Respons BPJS Kesehatan Soal MA Tolak Gugatan Kenaikan Iuran

Tempo.co Dipublikasikan 11.08, 11/08 • Kodrat Setiawan
Ilustrasi BPJS Kesehatan. Dok.TEMPO/Aditia Noviansyah
BPJS Kesehatan tunduk terhadap seluruh regulasi yang ditetapkan pemerintah. Termasuk, putusan MA yang menolak gugatan uji materi kedua kenaikan iuran.

TEMPO.CO, Jakarta - BPJS Kesehatan menyatakan tunduk terhadap seluruh regulasi yang ditetapkan pemerintah. Termasuk, hasil putusan Mahkamah Agung (MA) yang menolak gugatan uji materi kedua terhadap kenaikan iuran BPJS Kesehatan.
Dengan putusan MA ini, maka Peraturan Presiden (Perpres) Nomor 64 Tahun 2020 yang mengatur iuran baru tetap berlaku. Sehingga, BPJS berharap keberlangsungan program JKN-KIS (Jaminan Kesehatan Nasional-Kartu Indonesia Sehat) bisa terus terjaga.
"Dapat memberikan perlindungan jaminan kesehatan bagi seluruh penduduk Indonesia," kata juru bicara BPJS Kesehatan Iqbal Anas Ma'ruf saat dihubungi di Jakarta, Selasa, 11 Agustus 2020.
Sebelumnya, Komunitas Pasien Cuci Darah Indonesia (KPCDI) melayangkan gugatan kedua karena pemerintah kembali menaikkan iuran BPJS Kesehatan. Mereka menggugat Perpres 64 Tahun 2020.
Tapi hari ini, KPCDI mengumumkan gugatan mereka ditolak MA. Meski belum ada hasil putusan lengkap, laman resmi MA mengumumkan bahwa amat putusan hakim adalah: Tolak Pemohonan.

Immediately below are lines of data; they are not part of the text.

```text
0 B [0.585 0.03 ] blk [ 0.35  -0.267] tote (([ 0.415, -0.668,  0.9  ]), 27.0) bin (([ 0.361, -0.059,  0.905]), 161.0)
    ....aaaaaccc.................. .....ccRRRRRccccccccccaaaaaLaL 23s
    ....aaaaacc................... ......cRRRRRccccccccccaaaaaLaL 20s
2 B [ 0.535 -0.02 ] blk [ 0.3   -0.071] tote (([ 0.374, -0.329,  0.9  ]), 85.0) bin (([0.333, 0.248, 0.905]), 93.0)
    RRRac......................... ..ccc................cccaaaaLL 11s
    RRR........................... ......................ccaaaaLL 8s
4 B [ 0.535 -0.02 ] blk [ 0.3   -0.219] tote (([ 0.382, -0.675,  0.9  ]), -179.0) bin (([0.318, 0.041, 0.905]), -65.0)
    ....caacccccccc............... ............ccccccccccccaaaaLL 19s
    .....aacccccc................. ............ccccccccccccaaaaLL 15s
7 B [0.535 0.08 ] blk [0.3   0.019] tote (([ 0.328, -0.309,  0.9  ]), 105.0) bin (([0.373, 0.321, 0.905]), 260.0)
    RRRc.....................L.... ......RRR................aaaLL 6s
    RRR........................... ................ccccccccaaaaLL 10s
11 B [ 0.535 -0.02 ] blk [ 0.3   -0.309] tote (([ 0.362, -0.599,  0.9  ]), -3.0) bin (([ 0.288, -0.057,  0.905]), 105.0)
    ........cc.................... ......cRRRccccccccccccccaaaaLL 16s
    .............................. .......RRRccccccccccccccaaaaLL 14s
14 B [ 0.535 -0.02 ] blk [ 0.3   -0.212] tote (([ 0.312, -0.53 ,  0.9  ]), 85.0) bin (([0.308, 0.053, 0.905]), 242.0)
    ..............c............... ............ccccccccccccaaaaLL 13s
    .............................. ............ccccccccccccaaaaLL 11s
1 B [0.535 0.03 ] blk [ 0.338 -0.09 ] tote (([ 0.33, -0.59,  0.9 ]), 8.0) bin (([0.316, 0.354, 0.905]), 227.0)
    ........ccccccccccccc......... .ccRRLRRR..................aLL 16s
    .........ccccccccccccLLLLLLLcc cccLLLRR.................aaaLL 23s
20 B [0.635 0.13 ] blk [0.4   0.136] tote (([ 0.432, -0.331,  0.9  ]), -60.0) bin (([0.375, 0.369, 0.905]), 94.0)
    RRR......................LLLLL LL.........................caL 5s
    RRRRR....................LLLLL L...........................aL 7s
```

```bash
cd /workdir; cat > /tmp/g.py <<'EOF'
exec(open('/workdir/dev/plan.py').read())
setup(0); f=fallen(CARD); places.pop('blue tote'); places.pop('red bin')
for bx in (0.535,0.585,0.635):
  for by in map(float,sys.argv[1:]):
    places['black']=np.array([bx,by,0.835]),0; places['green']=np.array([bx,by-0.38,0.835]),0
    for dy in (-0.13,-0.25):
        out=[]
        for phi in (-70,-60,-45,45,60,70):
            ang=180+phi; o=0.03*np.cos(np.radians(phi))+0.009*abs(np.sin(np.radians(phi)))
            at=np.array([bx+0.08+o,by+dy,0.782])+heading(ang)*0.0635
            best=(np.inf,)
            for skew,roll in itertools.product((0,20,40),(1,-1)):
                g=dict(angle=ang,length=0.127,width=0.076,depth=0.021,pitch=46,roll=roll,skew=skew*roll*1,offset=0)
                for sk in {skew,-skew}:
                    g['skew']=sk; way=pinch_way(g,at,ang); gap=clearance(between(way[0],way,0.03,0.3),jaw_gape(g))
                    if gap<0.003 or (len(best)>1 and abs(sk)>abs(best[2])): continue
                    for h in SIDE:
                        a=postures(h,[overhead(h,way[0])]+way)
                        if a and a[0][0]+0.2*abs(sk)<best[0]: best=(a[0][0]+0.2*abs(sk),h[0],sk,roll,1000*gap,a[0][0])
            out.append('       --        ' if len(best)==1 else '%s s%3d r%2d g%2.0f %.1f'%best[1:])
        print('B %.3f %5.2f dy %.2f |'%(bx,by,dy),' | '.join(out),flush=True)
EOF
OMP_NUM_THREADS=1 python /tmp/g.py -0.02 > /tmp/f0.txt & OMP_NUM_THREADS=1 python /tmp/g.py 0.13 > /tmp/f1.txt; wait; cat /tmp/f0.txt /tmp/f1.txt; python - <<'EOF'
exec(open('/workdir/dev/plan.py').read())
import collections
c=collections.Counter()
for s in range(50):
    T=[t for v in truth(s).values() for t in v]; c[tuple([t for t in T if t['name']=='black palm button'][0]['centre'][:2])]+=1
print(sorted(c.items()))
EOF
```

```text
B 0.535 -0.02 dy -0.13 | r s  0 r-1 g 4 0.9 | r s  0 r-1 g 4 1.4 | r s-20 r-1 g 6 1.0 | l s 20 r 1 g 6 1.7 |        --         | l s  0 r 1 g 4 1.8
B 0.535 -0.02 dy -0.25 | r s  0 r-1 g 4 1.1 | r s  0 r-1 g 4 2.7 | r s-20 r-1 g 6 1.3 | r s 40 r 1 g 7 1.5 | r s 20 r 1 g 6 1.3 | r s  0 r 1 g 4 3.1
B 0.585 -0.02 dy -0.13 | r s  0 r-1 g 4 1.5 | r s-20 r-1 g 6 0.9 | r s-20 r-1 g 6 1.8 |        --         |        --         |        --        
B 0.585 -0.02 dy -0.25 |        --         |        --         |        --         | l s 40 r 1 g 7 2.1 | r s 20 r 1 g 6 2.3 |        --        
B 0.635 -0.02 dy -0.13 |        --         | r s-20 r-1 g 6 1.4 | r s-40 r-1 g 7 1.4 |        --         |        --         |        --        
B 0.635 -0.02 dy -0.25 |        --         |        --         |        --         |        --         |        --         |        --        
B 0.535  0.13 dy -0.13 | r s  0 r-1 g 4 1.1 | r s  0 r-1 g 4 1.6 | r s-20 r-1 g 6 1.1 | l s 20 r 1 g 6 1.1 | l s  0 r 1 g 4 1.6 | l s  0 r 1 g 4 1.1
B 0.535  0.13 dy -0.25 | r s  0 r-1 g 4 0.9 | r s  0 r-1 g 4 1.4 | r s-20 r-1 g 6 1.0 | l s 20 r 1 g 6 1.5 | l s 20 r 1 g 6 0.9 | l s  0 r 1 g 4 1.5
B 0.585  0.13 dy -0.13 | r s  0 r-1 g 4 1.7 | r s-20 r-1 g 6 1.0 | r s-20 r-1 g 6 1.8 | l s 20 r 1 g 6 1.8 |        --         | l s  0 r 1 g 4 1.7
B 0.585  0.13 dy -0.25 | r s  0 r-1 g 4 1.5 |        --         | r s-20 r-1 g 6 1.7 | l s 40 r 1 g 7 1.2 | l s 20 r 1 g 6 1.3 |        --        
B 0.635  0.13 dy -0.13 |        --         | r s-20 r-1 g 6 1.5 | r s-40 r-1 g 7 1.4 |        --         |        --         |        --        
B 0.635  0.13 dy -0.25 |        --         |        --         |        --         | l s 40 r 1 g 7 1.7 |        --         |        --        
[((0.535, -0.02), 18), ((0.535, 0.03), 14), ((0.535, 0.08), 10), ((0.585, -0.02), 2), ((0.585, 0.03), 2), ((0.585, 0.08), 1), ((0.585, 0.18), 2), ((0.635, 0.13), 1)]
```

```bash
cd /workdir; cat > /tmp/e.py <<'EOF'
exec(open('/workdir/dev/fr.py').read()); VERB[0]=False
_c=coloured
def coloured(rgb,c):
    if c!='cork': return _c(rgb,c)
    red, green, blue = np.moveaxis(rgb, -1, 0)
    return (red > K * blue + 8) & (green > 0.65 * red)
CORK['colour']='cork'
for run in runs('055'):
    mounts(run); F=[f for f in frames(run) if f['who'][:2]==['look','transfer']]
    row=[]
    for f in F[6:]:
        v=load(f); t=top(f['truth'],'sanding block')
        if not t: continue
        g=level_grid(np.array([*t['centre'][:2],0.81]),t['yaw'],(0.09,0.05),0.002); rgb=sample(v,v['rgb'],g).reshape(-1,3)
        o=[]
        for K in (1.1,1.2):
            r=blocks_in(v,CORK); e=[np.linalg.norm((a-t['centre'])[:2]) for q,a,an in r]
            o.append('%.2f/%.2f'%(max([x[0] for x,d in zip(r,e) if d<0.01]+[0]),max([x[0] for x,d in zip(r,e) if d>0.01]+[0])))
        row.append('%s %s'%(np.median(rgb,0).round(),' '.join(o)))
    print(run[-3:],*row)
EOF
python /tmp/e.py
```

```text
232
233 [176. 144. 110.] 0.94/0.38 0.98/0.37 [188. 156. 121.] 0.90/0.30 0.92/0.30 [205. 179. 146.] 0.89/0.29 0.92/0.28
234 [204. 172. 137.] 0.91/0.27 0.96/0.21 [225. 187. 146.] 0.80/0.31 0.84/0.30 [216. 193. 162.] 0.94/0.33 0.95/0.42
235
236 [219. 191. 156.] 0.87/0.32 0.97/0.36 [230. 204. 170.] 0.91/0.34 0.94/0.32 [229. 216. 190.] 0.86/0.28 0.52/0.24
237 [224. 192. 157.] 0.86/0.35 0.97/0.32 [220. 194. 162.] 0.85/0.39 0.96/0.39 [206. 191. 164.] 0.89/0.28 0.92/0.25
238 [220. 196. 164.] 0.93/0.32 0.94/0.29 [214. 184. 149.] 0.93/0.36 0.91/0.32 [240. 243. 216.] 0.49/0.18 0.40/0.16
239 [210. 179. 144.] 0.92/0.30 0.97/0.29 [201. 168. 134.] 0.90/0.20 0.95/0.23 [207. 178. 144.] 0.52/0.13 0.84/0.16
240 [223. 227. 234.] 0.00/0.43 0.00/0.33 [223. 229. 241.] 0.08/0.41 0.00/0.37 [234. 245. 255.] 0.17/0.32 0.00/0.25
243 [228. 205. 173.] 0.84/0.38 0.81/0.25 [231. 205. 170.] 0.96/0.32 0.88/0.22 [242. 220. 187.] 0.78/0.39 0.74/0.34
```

Iqbal mengatakan sampai saat ini, BPJS Kesehatan tetap berkomitmen untuk menjalankan tugasnya dalam mengumpulkan iuran peserta. Besaran nominalnya sebagaimana yang ditetapkan pemerintah dalam Perpres 64 Tahun 2020.
Iqbal juga menyebut BPJS Kesehatan tetap fokus untuk terus meningkatkan kualitas layanan dari waktu ke waktu. "Demi kepuasan peserta dalam memperoleh jaminan kesehatan yang berkualitas tanpa diskriminasi," kata dia.